= Individual participant data =

Individual participant data (also known as individual patient data, often abbreviated IPD) is raw data from individual participants, and is often used in the context of meta-analysis.

The International Committee of Medical Journal Editors (ICMJE) has stated that sharing of deidentified individual participant data is an ethical obligation.

== IPD meta-analysis ==
In an IPD meta-analysis, patient-level data from multiple studies or settings are combined to address a certain research question. IPD meta-analyses tend to be common for large-scale and international projects, and they are less limited than aggregate data (AD) meta-analyses in terms of the availability and quality of data they can use. Due to the high level of precision and consistency this approach allows for (which in turn makes it easier for researchers to minimize heterogeneity), it is considered the gold standard of evidence synthesis.

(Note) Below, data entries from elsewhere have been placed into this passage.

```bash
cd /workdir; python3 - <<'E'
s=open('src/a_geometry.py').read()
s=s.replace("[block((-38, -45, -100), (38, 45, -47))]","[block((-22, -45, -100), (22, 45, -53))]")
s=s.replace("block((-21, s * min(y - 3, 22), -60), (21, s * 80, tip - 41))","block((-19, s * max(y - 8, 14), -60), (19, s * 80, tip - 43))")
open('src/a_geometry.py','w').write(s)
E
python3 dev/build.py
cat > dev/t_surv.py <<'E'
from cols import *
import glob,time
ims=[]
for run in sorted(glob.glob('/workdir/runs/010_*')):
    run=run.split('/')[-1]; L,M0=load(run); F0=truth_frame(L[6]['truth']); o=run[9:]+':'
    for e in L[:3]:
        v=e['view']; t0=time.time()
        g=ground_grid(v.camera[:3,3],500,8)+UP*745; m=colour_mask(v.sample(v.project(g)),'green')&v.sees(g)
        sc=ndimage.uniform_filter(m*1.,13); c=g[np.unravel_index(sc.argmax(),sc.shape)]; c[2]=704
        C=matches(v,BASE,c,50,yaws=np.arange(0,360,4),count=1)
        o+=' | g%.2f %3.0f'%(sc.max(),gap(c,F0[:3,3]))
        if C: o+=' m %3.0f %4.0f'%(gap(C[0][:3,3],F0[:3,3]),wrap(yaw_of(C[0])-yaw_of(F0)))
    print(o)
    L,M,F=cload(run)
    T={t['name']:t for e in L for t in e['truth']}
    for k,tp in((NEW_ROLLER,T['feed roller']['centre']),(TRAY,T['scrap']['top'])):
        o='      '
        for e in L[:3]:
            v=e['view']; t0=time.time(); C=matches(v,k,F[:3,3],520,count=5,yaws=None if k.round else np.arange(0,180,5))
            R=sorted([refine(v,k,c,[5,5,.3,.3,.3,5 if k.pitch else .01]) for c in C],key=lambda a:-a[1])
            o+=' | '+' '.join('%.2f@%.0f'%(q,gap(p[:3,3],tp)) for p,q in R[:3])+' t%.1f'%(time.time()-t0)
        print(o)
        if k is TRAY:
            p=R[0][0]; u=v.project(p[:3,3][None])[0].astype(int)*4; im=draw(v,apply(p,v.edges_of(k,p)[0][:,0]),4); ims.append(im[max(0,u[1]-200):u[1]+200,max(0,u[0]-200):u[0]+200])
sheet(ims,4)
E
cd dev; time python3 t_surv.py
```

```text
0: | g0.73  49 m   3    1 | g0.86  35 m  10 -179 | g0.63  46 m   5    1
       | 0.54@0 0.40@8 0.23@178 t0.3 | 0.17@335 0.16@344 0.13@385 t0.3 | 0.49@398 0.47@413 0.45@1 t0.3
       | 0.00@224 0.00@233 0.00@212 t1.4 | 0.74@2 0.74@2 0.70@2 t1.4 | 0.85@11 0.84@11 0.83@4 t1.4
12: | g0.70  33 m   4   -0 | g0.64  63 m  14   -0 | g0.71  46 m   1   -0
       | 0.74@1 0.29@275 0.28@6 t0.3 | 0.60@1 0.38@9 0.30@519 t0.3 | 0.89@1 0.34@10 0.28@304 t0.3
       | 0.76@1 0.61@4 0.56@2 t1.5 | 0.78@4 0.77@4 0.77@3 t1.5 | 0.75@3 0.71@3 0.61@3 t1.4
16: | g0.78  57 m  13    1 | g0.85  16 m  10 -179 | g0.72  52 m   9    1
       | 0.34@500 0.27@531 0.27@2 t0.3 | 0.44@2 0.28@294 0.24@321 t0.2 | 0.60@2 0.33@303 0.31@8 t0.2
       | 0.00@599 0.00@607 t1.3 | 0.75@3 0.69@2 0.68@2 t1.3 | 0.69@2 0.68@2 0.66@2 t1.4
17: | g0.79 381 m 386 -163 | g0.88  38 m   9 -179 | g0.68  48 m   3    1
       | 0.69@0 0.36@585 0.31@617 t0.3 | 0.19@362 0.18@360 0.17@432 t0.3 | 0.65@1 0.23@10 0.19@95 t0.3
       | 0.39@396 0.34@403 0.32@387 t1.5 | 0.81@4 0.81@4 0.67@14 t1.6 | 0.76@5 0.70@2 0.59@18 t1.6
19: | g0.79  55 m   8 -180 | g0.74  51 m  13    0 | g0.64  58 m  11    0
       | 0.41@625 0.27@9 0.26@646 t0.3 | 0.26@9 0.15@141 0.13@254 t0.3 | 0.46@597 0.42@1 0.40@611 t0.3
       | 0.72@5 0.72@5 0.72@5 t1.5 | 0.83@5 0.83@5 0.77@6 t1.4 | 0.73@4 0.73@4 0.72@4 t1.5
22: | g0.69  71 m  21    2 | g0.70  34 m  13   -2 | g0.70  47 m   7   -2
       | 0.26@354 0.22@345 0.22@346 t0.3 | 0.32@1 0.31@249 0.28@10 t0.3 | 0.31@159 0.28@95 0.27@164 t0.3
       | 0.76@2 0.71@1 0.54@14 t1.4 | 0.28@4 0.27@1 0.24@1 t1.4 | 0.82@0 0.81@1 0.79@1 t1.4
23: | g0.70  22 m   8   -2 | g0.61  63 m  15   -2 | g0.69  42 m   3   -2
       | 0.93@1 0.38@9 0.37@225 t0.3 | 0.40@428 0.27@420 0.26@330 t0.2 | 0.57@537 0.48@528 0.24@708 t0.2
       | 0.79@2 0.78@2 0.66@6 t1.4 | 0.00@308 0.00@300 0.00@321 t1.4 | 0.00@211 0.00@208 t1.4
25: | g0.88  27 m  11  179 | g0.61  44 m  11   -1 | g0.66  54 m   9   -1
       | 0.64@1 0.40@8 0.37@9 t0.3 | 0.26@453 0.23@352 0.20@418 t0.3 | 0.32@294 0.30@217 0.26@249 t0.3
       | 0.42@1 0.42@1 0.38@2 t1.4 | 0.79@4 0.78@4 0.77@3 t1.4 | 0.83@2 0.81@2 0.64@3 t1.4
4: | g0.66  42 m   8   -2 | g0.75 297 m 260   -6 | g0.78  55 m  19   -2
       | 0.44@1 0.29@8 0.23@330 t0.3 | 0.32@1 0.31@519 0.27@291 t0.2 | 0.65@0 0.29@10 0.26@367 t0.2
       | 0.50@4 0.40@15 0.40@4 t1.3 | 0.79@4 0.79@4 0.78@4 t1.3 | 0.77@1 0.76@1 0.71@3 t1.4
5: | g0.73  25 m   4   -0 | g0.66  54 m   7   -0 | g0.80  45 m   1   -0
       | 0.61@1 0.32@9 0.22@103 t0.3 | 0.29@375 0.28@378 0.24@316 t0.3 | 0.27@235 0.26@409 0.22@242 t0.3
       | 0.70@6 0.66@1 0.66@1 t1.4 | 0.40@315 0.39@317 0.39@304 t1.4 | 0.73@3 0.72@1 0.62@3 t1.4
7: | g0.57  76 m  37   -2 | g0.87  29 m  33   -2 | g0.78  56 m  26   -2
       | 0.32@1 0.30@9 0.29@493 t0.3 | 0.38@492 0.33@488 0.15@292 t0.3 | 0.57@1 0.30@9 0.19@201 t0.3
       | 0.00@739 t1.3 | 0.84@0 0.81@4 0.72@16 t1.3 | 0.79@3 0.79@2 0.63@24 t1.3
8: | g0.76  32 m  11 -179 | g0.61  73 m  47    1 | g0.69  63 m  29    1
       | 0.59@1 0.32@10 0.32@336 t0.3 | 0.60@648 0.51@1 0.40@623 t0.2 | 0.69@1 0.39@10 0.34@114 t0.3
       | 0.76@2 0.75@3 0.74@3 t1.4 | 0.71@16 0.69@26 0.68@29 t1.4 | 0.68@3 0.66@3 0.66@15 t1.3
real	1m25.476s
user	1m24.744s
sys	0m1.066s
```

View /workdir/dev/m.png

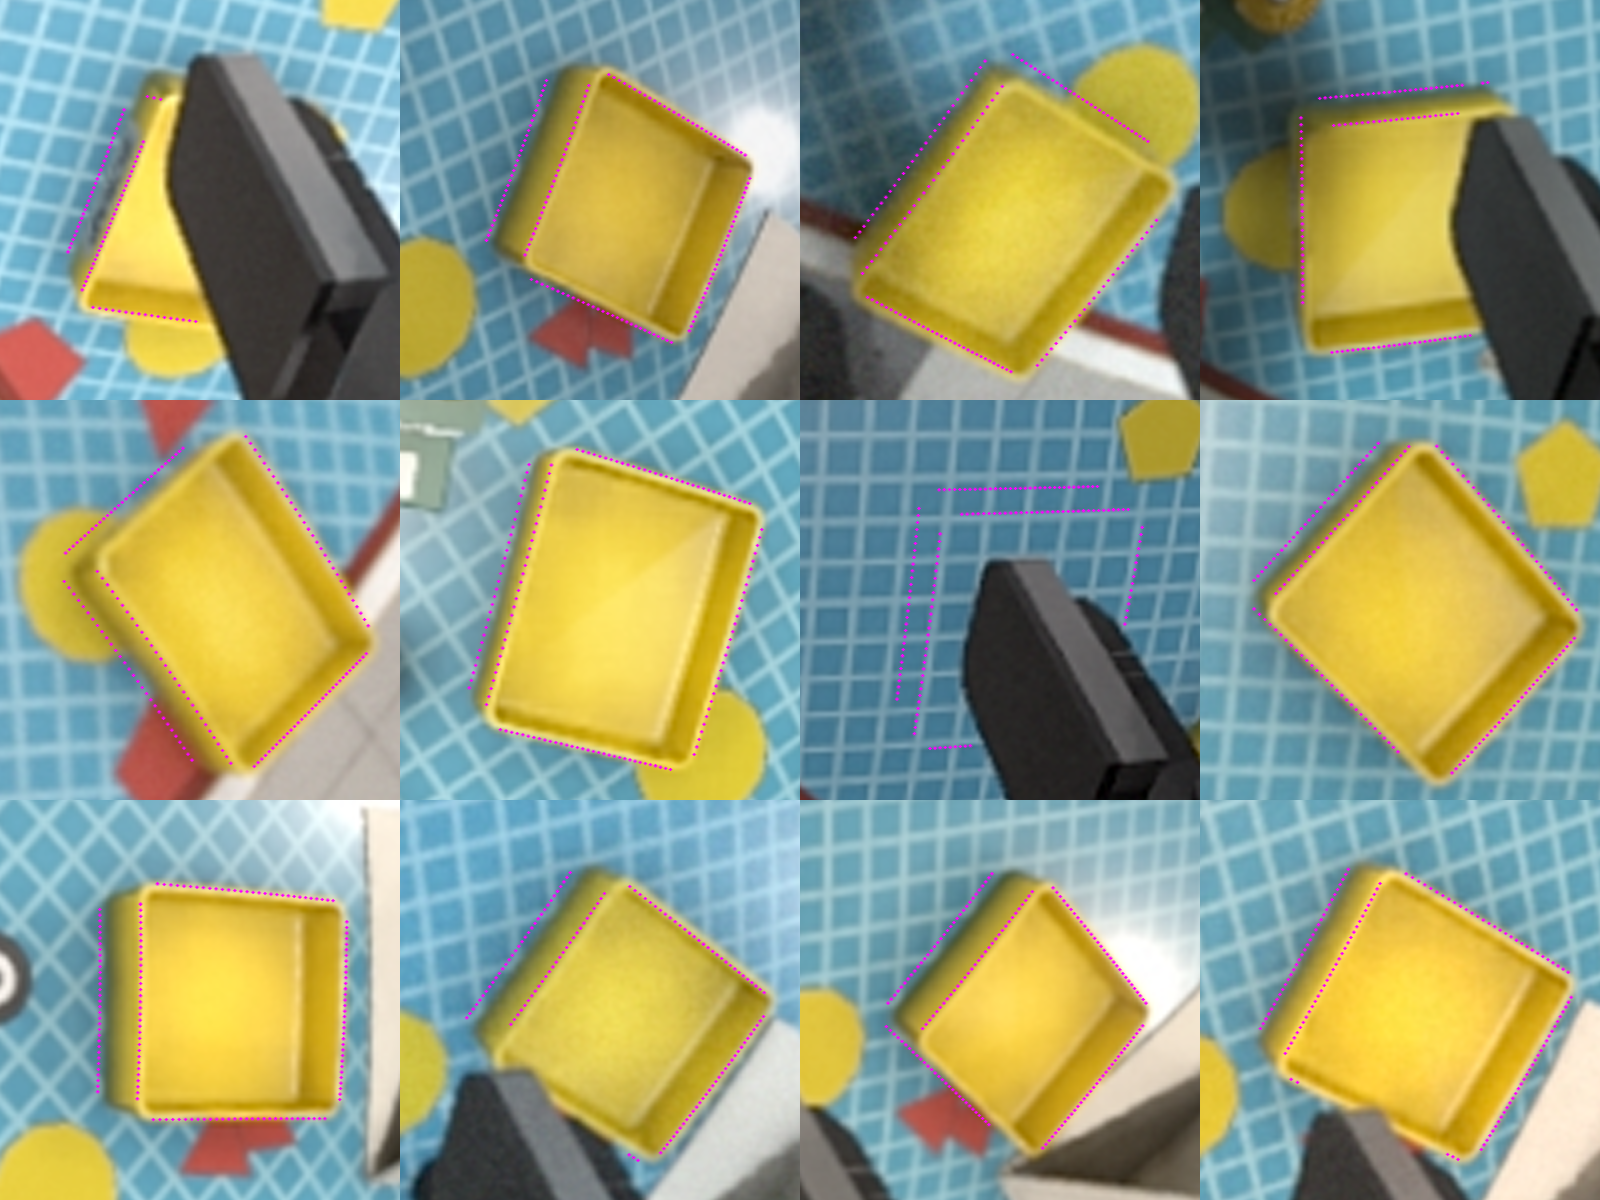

Common aims for an IPD meta-analysis are
- to evaluate the safety or efficacy of medical interventions
- to identify modifiers of treatment effect
- to evaluate the accuracy of diagnostic tests
- to evaluate the association of prognostic markers
- to develop multivariable prediction models (rules)
- to evaluate the predictive performance of prognostic models
Over the past few decades, meta-analyses conducted with IPD (also known as IPD meta-analyses) have become increasingly popular.